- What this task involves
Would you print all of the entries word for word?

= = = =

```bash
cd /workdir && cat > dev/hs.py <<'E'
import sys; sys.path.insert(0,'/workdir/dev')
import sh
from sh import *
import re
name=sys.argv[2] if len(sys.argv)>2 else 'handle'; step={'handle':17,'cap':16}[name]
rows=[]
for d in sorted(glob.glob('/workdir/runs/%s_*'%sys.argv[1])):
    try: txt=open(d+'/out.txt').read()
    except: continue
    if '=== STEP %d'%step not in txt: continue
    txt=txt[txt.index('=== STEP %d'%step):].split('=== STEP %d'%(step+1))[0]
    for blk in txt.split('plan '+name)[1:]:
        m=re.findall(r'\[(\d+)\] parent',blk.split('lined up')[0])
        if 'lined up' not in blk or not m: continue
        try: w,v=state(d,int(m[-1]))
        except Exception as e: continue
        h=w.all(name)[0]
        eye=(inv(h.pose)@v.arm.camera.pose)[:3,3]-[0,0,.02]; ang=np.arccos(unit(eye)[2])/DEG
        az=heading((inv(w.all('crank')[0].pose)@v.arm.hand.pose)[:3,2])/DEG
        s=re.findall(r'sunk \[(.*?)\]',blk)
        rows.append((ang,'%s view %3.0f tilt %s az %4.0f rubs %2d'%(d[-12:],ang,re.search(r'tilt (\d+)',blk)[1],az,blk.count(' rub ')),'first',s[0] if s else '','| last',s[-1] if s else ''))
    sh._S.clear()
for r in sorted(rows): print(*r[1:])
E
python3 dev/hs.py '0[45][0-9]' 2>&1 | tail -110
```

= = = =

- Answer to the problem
```bash
cd /workdir && cat > dev/hs.py <<'E'
import sys; sys.path.insert(0,'/workdir/dev')
import sh
from sh import *
import re
name=sys.argv[2] if len(sys.argv)>2 else 'handle'; step={'handle':17,'cap':16}[name]
rows=[]
for d in sorted(glob.glob('/workdir/runs/%s_*'%sys.argv[1])):
    try: txt=open(d+'/out.txt').read()
    except: continue
    if '=== STEP %d'%step not in txt: continue
    txt=txt[txt.index('=== STEP %d'%step):].split('=== STEP %d'%(step+1))[0]
    for blk in txt.split('plan '+name)[1:]:
        m=re.findall(r'\[(\d+)\] parent',blk.split('lined up')[0])
        if 'lined up' not in blk or not m: continue
        try: w,v=state(d,int(m[-1]))
        except Exception as e: continue
        h=w.all(name)[0]
        eye=(inv(h.pose)@v.arm.camera.pose)[:3,3]-[0,0,.02]; ang=np.arccos(unit(eye)[2])/DEG
        az=heading((inv(w.all('crank')[0].pose)@v.arm.hand.pose)[:3,2])/DEG
        s=re.findall(r'sunk \[(.*?)\]',blk)
        rows.append((ang,'%s view %3.0f tilt %s az %4.0f rubs %2d'%(d[-12:],ang,re.search(r'tilt (\d+)',blk)[1],az,blk.count(' rub ')),'first',s[0] if s else '','| last',s[-1] if s else ''))
    sh._S.clear()
for r in sorted(rows): print(*r[1:])
E
python3 dev/hs.py '0[45][0-9]' 2>&1 | tail -110
```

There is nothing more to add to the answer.